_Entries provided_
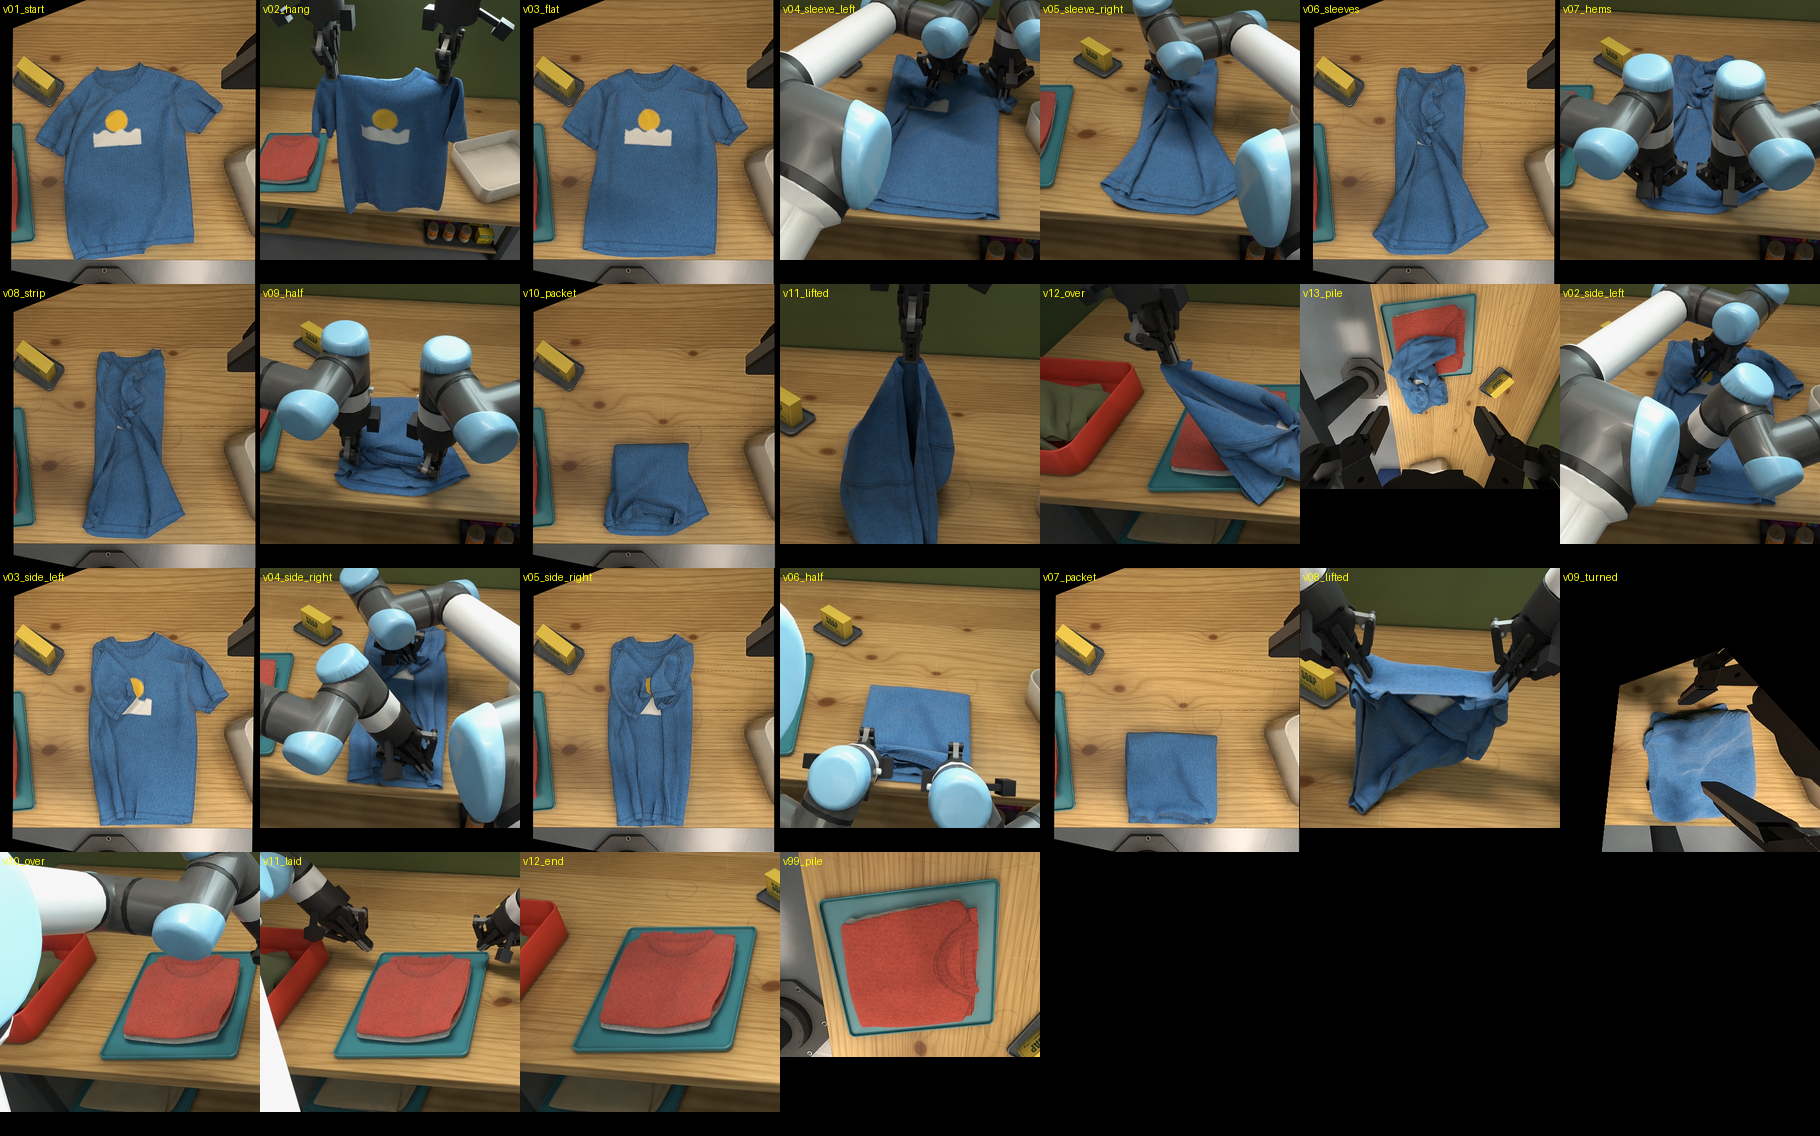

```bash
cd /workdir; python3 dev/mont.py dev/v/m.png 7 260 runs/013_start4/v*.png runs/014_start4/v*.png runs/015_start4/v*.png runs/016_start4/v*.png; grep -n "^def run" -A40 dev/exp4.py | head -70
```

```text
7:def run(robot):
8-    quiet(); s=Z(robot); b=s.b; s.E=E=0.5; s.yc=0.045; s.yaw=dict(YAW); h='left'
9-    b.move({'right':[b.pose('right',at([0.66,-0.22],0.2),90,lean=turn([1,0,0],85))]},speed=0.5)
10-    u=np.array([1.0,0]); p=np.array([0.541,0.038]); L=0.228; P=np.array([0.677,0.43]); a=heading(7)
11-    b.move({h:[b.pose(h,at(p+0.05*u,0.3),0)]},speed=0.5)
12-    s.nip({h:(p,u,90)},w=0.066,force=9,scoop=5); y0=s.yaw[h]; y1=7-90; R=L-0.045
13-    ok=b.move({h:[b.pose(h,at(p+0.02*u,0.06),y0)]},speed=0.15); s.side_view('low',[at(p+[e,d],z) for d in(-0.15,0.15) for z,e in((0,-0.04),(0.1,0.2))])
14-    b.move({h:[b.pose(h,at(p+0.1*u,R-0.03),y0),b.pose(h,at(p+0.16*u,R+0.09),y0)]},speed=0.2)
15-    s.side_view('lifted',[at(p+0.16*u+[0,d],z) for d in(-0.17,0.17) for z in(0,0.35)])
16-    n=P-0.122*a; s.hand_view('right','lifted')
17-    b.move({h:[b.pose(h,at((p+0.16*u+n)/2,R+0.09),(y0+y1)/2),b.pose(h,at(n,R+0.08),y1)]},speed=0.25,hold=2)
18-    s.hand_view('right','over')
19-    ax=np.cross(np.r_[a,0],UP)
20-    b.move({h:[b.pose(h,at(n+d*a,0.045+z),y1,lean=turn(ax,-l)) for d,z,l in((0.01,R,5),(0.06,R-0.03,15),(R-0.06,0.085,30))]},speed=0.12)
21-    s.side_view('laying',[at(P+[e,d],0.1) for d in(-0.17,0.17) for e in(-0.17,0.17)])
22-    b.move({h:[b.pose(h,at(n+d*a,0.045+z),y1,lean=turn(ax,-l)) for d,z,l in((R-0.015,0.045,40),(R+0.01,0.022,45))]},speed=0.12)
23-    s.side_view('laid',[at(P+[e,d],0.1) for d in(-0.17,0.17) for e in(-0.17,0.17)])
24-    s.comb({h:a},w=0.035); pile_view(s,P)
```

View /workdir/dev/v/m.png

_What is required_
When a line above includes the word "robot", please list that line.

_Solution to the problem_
7:def run(robot):
8-    quiet(); s=Z(robot); b=s.b; s.E=E=0.5; s.yc=0.045; s.yaw=dict(YAW); h='left'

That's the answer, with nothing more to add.